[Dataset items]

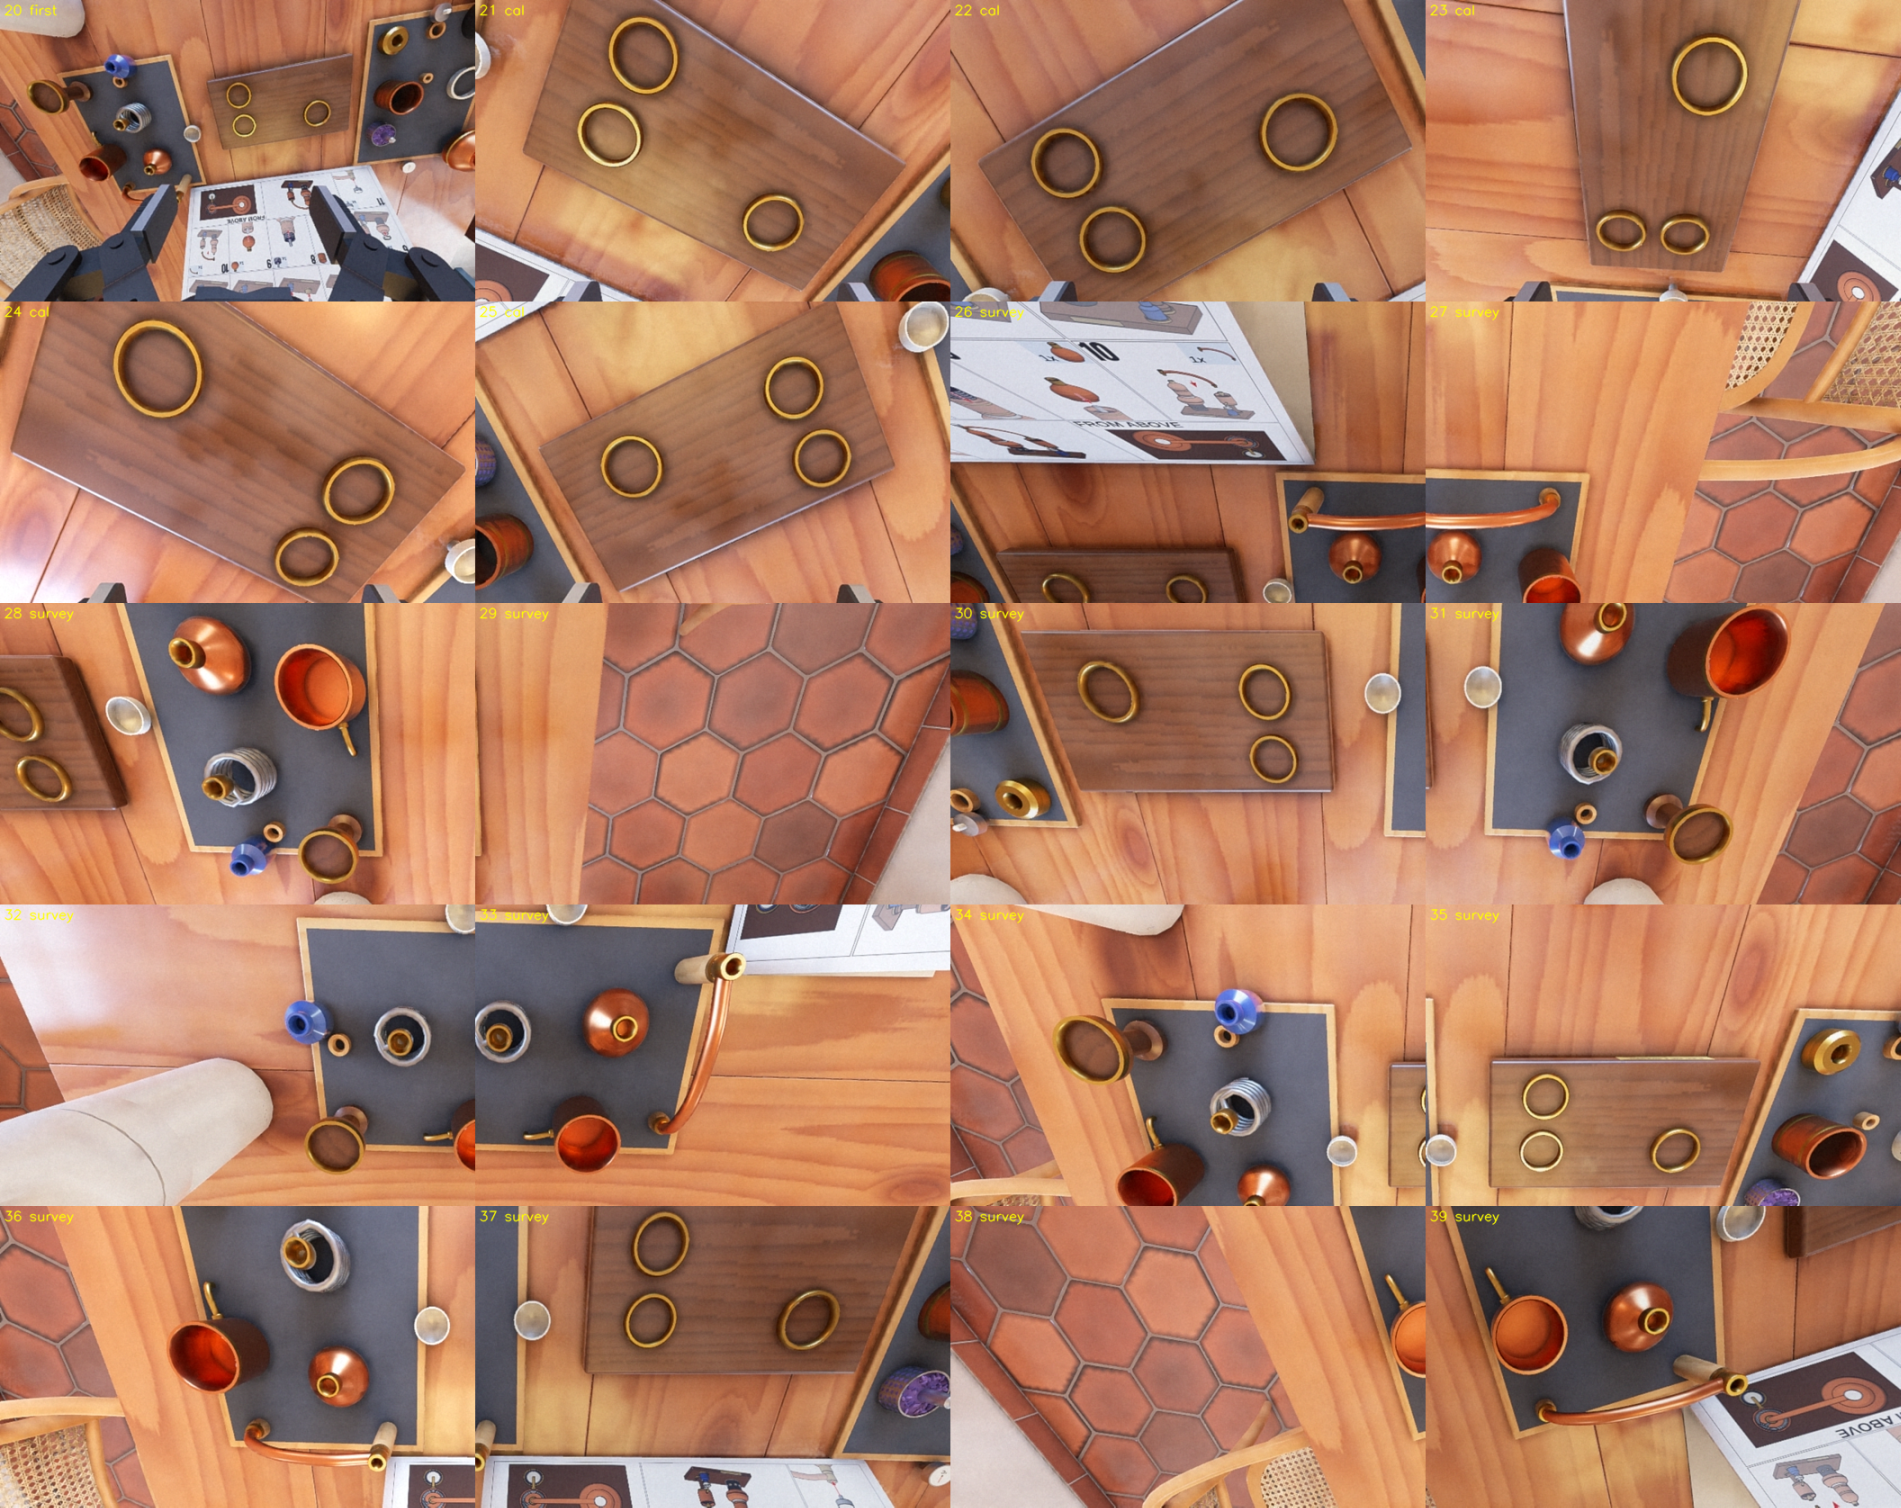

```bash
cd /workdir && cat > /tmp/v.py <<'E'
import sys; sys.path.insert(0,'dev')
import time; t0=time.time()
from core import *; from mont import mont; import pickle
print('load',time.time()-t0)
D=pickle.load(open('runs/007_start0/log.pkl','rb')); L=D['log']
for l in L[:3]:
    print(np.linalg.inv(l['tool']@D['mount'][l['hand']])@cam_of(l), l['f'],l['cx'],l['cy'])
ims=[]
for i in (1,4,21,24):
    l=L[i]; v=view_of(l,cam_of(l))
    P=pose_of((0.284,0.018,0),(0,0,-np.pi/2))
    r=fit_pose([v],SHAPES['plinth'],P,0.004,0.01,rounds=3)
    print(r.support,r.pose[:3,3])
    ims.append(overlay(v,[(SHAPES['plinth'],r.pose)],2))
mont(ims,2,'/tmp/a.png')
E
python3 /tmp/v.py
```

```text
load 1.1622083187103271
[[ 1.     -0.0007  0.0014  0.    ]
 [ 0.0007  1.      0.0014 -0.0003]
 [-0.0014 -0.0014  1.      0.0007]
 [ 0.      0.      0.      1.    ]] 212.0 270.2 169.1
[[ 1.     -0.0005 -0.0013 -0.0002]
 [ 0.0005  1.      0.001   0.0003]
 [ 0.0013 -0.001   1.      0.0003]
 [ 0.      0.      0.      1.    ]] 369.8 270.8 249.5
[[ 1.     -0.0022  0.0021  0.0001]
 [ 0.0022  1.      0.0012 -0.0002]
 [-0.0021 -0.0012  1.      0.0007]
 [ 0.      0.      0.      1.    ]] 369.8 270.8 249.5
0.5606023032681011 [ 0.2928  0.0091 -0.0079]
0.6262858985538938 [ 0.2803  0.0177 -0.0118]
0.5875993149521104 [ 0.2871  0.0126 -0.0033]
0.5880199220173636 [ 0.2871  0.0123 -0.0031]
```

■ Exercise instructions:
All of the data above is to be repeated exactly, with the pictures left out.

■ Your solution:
```bash
cd /workdir && cat > /tmp/v.py <<'E'
import sys; sys.path.insert(0,'dev')
import time; t0=time.time()
from core import *; from mont import mont; import pickle
print('load',time.time()-t0)
D=pickle.load(open('runs/007_start0/log.pkl','rb')); L=D['log']
for l in L[:3]:
    print(np.linalg.inv(l['tool']@D['mount'][l['hand']])@cam_of(l), l['f'],l['cx'],l['cy'])
ims=[]
for i in (1,4,21,24):
    l=L[i]; v=view_of(l,cam_of(l))
    P=pose_of((0.284,0.018,0),(0,0,-np.pi/2))
    r=fit_pose([v],SHAPES['plinth'],P,0.004,0.01,rounds=3)
    print(r.support,r.pose[:3,3])
    ims.append(overlay(v,[(SHAPES['plinth'],r.pose)],2))
mont(ims,2,'/tmp/a.png')
E
python3 /tmp/v.py
```

```text
load 1.1622083187103271
[[ 1.     -0.0007  0.0014  0.    ]
 [ 0.0007  1.      0.0014 -0.0003]
 [-0.0014 -0.0014  1.      0.0007]
 [ 0.      0.      0.      1.    ]] 212.0 270.2 169.1
[[ 1.     -0.0005 -0.0013 -0.0002]
 [ 0.0005  1.      0.001   0.0003]
 [ 0.0013 -0.001   1.      0.0003]
 [ 0.      0.      0.      1.    ]] 369.8 270.8 249.5
[[ 1.     -0.0022  0.0021  0.0001]
 [ 0.0022  1.      0.0012 -0.0002]
 [-0.0021 -0.0012  1.      0.0007]
 [ 0.      0.      0.      1.    ]] 369.8 270.8 249.5
0.5606023032681011 [ 0.2928  0.0091 -0.0079]
0.6262858985538938 [ 0.2803  0.0177 -0.0118]
0.5875993149521104 [ 0.2871  0.0126 -0.0033]
0.5880199220173636 [ 0.2871  0.0123 -0.0031]
```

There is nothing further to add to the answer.